Peppered throughout the passage are small, specific observations, like the tiles in the entryway of a house in Fray Bentos, the woman with breast cancer, and the monument in Chacarita. Each of these details has a special identity that is unique in the universe and must be understood so. There is not another Chacarita monument or another Fray Bentos with another house that has those same tiles. Where as the general details gave us a broad, ever-expanding view of the universe, these specific details concentrate on the minute and the microcosmic.

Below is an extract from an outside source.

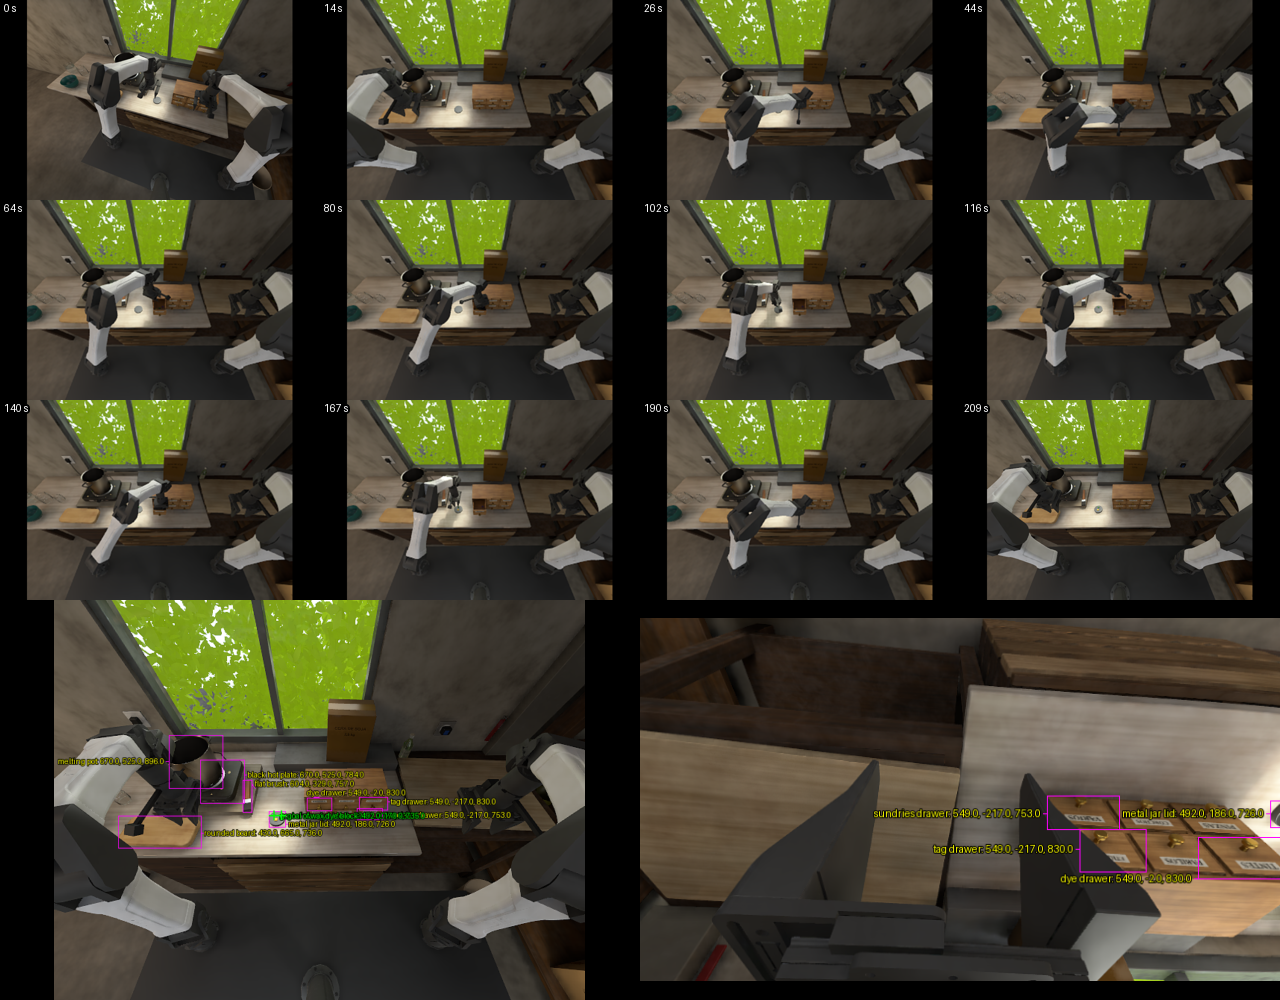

I believe the identified objects are included to introduce precision to the inventory. They apprehend the narrator and force him to acknowledge particularity and independent properties rather than easily compartmentalizing the universe into classifications, thus making the universe come across as being multitudinous and endlessly diverse.

Finally, we are confronted with a few select items that contain other items or concepts within themselves. While constituent elements of the universe, they also reflect the universe. Examples would be the Persian astrolabe, the Alkmaar globe, and the many mirrors that are mention. Such objects imply that, in addition to being expansive and profuse, the universe is also complex. There are more than just nominal objects. There are also events and causes and ideas and information. There are entities that are composed of other entities—in exactly the same way that the universe is composed of entities. Here, the universe is demonstrated to be fractal, an infinite regress. The purest expression of this is the Aleph, the last object Borges observes. He sees the earth in the Aleph and in that earth he sees an Aleph and in that Aleph another earth. With this image we come to the inconceivable idea that troubled Borges throughout his life: that an infinite universe, if it is to contain all things, must also contain other universes. It is a paradox that is impossible to reconcile. The Aleph is a monstrous manifestation of vicious recursion. It is the ghost in what I want to call a ghost story.

Interest in Art in 19th Century Europe

I have spent the evening reading a particularly meaty chapter in Erich Auerbach’s Mimesis and so have nothing to add to our present discussion which left off last night with interactive poetry. I did however come across some choice bits in Auerbach which are worth sharing. I am reading the second to last chapter in the book. The subject is high art in the late 19th century and the mutual disregard artists and the public had for one another during that period. Auerbach writes, translated from German of course, “It can be safely said that, with few exceptions, the significant artists of the later nineteenth century encountered hostility, lack of comprehension, or indifference on the part of the public… On the basis of this experience many critics and artists became convinced that this was necessarily so: that the very originality of a significant new work had as its concomitant that the public, not yet accustomed to its style, found it confusing and disturbing and could become accustomed only gradually to the new language of form.”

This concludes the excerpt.